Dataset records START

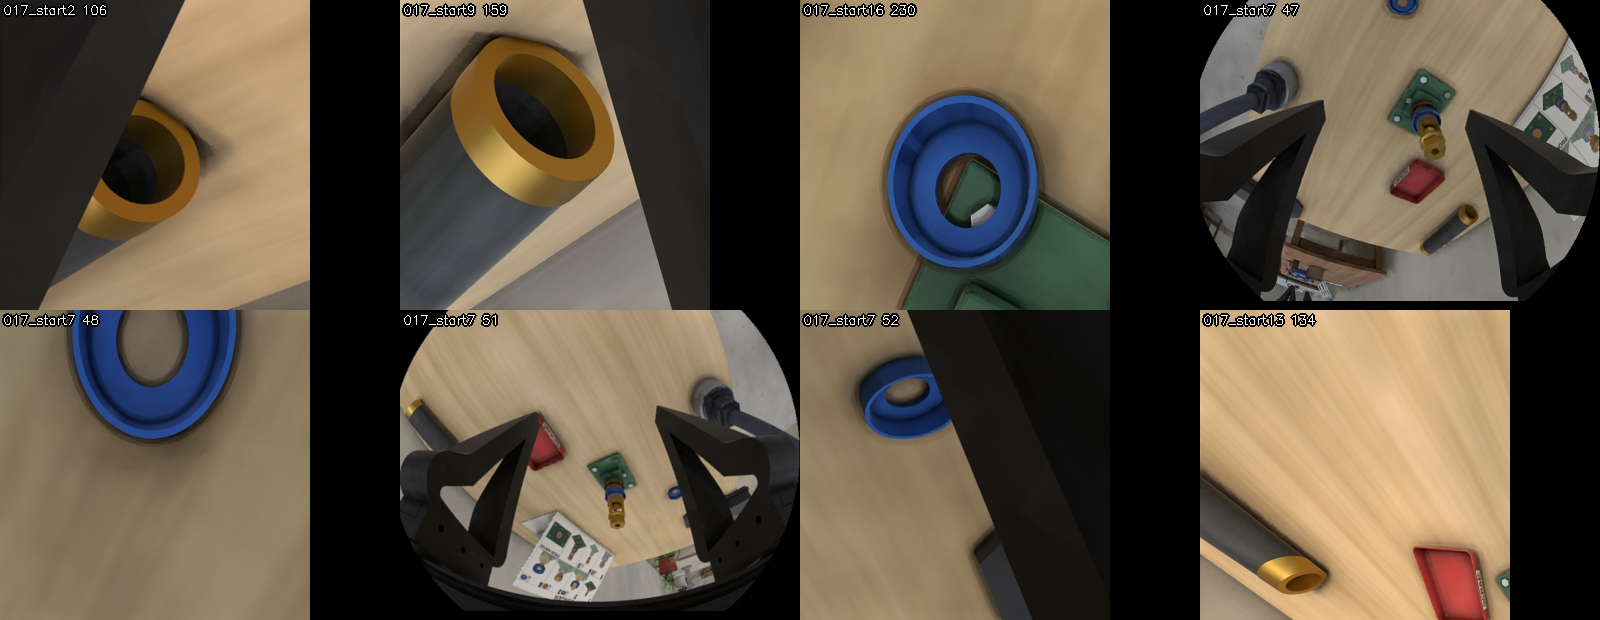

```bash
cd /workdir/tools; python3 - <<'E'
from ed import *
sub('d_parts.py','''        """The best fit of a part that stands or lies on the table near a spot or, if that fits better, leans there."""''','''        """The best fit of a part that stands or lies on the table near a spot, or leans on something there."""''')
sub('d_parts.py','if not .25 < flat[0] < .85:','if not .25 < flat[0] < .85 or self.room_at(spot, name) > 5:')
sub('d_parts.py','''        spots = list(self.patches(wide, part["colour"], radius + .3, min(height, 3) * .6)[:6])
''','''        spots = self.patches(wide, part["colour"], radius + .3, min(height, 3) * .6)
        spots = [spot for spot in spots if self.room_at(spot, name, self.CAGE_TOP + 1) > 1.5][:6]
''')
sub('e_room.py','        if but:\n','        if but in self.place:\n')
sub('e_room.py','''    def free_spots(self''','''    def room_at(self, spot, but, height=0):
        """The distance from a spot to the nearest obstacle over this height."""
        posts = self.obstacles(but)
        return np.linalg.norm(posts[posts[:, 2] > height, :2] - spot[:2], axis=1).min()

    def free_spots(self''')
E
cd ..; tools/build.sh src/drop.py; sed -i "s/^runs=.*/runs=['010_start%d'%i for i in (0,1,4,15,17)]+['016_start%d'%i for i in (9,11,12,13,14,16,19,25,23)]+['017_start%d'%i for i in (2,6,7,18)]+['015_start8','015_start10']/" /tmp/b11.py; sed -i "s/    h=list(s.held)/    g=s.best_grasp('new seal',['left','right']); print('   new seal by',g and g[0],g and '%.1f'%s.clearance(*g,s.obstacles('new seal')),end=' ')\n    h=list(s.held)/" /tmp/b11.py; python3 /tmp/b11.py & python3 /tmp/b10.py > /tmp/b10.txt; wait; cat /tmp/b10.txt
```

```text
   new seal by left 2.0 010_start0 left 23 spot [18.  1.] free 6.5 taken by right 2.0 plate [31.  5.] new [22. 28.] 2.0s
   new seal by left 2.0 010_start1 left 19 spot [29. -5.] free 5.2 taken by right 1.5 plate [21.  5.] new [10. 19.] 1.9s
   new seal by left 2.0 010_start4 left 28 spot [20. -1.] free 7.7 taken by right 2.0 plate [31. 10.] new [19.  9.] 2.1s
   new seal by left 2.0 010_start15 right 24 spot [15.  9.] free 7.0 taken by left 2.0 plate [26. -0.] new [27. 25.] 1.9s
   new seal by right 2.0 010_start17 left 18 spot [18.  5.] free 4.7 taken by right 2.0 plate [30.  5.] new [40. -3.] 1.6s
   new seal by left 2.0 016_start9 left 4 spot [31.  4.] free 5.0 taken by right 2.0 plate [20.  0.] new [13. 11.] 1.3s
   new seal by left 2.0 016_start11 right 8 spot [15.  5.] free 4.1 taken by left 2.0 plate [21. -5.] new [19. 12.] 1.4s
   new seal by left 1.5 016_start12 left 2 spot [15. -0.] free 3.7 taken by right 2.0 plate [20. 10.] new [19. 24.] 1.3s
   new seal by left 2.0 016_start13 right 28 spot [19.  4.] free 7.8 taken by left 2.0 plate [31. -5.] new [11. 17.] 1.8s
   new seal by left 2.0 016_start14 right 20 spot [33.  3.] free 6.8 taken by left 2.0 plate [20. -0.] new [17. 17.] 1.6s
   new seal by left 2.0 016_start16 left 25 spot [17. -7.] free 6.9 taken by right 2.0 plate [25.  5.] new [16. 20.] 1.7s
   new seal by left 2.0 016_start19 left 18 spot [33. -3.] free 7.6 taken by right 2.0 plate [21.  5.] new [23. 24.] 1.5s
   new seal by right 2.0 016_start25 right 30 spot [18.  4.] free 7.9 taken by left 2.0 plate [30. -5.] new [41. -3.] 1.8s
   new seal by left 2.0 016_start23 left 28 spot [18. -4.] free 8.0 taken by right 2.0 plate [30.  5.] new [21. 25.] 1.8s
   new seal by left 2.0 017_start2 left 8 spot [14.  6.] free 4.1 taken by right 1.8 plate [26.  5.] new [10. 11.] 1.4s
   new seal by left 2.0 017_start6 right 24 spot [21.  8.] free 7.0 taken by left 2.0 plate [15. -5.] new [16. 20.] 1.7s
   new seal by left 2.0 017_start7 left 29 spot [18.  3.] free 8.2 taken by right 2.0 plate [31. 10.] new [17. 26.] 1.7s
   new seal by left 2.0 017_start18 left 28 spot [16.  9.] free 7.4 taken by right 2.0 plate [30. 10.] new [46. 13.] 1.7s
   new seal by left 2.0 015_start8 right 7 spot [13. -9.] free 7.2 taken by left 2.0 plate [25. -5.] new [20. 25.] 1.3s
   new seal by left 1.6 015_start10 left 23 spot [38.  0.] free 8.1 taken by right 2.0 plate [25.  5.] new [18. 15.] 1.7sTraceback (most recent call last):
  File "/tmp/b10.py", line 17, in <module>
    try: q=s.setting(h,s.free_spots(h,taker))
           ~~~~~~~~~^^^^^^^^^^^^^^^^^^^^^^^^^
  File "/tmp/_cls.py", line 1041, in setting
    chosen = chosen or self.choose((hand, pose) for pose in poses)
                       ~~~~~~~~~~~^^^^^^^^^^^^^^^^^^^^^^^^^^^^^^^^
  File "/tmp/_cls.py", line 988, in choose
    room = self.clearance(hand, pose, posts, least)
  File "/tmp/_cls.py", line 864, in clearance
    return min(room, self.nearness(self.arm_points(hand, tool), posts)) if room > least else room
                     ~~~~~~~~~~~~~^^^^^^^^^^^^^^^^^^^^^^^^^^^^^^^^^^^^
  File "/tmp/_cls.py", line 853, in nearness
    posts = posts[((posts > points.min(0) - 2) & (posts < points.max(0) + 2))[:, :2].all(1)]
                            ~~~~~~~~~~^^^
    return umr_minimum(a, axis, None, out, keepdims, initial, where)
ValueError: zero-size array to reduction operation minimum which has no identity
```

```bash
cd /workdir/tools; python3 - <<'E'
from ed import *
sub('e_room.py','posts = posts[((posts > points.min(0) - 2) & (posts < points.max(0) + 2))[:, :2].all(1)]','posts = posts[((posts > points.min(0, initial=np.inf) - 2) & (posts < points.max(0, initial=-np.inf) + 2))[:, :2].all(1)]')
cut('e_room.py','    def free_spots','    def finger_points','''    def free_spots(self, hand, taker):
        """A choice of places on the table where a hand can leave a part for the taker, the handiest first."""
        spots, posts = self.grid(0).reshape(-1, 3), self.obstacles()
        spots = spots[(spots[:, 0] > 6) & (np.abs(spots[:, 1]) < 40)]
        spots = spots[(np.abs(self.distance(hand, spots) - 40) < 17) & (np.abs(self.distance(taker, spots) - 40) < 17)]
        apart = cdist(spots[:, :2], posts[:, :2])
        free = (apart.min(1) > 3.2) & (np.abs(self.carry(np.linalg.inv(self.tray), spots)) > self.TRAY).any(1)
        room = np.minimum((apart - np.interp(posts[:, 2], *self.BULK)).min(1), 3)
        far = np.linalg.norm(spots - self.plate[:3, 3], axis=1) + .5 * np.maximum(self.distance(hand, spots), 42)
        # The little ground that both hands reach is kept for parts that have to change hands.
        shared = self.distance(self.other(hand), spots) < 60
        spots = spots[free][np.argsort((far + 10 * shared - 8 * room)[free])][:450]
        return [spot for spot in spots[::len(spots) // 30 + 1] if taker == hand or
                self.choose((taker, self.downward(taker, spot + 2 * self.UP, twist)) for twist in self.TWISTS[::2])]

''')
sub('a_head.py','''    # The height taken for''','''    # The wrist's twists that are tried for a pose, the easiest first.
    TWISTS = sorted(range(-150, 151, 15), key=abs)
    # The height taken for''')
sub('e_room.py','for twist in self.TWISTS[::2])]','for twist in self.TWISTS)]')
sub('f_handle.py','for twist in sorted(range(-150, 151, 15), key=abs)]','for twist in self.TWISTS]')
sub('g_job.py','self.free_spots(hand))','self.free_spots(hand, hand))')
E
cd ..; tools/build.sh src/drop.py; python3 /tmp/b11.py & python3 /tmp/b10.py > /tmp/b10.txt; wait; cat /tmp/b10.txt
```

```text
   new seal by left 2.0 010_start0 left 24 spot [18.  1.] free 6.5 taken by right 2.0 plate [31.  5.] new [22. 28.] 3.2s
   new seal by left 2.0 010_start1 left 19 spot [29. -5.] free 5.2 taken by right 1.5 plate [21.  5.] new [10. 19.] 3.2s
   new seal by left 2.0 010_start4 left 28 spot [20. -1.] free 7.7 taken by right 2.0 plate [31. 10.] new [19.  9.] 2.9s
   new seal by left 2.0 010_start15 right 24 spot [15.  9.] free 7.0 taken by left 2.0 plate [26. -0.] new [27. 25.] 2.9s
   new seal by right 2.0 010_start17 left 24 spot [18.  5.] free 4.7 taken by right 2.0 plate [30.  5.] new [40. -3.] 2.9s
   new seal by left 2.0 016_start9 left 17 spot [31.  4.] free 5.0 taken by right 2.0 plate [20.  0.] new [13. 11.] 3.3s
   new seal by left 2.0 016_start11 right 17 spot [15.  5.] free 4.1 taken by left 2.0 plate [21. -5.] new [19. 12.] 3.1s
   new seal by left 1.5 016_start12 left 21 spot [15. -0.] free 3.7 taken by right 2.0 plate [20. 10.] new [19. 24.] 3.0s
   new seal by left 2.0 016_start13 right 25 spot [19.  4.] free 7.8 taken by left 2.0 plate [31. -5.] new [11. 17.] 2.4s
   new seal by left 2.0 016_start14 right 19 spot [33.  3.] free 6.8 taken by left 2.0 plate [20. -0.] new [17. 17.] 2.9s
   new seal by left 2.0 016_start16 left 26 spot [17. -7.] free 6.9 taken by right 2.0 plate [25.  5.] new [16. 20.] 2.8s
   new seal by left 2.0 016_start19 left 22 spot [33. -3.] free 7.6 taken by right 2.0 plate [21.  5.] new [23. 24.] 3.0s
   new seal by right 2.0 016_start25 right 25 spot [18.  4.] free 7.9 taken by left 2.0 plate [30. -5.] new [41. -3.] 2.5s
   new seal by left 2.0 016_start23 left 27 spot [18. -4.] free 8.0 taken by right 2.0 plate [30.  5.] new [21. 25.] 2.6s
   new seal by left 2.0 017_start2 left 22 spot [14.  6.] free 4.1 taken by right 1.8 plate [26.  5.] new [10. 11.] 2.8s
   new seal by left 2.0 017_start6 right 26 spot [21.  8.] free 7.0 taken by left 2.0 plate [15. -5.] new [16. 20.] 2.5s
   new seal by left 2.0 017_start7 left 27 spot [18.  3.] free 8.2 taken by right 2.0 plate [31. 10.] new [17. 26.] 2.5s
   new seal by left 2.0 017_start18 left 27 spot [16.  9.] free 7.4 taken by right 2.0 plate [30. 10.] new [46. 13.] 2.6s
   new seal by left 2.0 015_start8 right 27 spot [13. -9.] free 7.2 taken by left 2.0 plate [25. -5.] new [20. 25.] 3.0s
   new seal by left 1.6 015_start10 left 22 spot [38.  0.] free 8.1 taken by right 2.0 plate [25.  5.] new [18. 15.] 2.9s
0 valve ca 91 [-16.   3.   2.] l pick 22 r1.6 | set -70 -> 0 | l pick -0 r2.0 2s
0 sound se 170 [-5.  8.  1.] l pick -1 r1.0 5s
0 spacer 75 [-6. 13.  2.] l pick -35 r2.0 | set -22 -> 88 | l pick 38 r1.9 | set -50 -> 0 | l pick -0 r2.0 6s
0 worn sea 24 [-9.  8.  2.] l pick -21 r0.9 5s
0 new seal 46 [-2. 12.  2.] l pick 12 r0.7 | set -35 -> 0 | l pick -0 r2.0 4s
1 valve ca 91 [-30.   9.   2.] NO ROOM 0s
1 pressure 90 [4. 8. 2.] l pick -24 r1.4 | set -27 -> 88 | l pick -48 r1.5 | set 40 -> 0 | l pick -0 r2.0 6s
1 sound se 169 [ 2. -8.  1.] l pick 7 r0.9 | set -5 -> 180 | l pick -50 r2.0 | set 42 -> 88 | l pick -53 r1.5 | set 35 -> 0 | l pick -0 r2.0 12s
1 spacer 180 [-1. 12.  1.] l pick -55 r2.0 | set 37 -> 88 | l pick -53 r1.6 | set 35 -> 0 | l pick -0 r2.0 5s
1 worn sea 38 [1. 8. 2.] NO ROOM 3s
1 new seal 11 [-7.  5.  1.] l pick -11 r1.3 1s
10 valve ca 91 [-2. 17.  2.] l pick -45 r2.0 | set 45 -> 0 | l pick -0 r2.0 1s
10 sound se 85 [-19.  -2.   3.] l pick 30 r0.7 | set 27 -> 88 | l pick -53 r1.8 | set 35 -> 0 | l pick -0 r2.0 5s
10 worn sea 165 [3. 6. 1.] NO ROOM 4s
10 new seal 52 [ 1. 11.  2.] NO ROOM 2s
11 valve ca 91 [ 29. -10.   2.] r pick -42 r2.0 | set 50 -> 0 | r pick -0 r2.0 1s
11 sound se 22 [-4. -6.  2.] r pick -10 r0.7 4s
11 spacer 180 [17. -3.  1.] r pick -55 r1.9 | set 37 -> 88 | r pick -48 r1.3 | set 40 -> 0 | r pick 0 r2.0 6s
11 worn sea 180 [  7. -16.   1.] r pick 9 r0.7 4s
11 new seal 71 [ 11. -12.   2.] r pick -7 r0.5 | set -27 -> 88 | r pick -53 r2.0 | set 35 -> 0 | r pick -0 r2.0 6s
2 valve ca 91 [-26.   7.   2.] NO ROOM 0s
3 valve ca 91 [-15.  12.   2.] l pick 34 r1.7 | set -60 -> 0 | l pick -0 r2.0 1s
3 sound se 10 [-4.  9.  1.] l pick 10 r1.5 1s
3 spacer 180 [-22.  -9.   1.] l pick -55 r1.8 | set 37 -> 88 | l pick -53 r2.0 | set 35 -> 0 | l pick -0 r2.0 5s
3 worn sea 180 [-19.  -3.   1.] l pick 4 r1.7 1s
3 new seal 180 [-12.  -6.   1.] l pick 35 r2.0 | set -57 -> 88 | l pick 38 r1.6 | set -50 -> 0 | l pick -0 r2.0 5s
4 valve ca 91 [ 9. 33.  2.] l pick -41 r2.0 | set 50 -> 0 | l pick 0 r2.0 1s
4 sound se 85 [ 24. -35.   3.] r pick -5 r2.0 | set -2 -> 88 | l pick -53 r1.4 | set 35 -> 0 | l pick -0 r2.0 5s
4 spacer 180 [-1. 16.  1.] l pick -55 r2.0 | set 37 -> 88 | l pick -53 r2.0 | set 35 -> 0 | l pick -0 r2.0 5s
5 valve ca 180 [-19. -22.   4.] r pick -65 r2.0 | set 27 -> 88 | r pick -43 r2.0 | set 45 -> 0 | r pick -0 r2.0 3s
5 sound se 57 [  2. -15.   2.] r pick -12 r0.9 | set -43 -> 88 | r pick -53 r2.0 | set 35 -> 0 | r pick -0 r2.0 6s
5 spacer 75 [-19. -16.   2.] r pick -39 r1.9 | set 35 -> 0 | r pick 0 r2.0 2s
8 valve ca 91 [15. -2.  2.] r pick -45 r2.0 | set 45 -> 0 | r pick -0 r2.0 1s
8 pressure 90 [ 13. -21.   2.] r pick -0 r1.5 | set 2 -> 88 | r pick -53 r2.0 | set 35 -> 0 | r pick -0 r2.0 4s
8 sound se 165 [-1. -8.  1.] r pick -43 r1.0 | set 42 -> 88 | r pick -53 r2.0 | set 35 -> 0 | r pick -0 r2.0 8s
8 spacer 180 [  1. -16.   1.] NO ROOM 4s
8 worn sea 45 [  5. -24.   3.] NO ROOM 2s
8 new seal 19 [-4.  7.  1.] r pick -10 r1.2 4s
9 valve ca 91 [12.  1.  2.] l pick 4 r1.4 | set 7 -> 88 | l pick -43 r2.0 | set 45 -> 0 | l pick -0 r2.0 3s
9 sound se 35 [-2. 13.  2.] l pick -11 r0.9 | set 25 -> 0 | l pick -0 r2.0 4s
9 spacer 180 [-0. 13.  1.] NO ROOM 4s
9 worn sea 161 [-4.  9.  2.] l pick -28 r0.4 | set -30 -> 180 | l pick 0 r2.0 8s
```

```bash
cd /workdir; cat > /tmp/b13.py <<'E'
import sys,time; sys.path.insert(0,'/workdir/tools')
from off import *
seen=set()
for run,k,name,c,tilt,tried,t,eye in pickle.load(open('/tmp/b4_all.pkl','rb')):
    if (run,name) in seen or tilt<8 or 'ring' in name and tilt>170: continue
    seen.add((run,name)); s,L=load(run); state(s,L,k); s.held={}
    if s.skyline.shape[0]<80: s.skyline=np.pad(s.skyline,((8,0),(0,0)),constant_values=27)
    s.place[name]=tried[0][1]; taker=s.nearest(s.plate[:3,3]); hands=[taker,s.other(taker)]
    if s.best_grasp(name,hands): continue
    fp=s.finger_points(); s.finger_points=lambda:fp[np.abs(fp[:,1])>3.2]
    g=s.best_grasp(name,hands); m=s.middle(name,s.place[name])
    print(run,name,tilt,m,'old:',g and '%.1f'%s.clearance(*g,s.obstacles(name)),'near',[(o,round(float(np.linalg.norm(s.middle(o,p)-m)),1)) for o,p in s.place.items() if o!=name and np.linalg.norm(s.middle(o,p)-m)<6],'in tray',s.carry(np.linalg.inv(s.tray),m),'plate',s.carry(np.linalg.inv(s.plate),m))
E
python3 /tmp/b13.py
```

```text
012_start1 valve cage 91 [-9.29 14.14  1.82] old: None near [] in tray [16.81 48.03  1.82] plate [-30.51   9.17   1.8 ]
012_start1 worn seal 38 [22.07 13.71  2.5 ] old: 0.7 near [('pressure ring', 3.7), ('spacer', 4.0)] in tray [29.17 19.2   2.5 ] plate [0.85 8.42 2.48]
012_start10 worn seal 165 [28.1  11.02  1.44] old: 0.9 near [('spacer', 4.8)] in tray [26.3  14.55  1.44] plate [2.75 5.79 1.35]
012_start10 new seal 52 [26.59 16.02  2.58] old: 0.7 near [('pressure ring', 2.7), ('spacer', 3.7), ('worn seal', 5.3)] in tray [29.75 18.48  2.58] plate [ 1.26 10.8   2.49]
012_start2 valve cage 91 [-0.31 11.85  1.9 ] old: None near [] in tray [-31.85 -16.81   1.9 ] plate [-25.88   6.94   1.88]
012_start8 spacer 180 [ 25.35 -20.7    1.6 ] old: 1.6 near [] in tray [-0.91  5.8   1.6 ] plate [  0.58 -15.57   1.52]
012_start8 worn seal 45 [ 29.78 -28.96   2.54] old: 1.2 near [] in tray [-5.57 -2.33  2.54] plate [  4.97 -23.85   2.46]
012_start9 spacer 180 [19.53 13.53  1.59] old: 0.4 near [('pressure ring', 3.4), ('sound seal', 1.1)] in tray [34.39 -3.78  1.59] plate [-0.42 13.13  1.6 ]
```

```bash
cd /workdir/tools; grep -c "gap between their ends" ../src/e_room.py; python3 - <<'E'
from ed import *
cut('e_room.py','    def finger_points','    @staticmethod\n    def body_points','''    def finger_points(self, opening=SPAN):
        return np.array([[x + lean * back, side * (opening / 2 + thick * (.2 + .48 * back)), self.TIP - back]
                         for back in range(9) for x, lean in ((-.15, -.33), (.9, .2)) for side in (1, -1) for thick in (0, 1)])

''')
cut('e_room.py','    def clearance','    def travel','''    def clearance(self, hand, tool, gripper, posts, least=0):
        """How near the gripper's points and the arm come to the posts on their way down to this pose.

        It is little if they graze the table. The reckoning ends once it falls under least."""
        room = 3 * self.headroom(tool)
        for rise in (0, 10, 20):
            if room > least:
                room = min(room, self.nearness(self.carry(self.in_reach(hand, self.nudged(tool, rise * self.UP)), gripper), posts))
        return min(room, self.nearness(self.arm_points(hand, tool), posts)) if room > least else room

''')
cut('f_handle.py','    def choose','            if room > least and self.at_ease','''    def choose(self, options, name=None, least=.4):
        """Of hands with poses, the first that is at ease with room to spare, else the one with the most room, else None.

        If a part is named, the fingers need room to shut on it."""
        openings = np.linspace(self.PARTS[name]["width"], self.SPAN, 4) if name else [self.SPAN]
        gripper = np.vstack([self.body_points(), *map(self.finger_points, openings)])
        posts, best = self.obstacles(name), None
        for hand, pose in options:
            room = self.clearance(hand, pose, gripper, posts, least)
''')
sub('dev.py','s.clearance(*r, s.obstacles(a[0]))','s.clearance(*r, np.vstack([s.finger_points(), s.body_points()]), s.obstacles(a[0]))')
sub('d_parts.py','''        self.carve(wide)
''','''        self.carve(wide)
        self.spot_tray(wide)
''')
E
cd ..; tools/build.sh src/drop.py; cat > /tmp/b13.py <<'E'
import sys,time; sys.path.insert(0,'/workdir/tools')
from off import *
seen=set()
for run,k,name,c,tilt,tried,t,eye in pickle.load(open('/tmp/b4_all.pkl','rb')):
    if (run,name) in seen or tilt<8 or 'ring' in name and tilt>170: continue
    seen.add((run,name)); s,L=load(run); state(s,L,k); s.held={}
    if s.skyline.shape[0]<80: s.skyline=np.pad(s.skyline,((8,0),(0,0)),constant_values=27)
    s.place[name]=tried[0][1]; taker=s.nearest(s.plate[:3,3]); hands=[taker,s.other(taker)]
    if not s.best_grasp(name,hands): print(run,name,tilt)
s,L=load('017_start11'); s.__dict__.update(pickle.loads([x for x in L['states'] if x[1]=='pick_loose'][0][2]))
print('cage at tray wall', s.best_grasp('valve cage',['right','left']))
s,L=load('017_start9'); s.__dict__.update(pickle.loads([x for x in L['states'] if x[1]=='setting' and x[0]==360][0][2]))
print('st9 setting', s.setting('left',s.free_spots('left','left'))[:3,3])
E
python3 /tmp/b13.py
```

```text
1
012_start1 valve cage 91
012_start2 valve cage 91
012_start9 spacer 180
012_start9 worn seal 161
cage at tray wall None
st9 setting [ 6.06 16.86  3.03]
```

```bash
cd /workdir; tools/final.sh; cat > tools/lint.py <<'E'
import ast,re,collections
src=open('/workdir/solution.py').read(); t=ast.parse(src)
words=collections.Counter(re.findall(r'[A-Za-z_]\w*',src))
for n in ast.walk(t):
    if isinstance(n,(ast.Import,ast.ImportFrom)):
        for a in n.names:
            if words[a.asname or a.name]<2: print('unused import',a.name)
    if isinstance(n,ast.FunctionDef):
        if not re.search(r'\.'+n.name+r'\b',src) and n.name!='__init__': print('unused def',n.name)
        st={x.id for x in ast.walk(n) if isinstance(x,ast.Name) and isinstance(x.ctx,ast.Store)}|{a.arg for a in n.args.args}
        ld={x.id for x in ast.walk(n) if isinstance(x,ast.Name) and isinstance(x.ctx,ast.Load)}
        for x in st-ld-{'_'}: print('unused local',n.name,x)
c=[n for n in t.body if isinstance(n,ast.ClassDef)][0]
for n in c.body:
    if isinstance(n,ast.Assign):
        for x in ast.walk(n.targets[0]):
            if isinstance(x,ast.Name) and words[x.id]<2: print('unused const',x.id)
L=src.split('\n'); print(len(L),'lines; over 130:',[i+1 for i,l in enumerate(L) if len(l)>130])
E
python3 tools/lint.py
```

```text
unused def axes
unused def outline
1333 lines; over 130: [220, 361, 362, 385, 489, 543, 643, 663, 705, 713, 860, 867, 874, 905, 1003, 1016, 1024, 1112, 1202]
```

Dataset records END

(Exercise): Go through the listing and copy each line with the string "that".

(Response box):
sub('d_parts.py','''        """The best fit of a part that stands or lies on the table near a spot or, if that fits better, leans there."""''','''        """The best fit of a part that stands or lies on the table near a spot, or leans on something there."""''')
        # The little ground that both hands reach is kept for parts that have to change hands.
sub('a_head.py','''    # The height taken for''','''    # The wrist's twists that are tried for a pose, the easiest first.
        """Of hands with poses, the first that is at ease with room to spare, else the one with the most room, else None.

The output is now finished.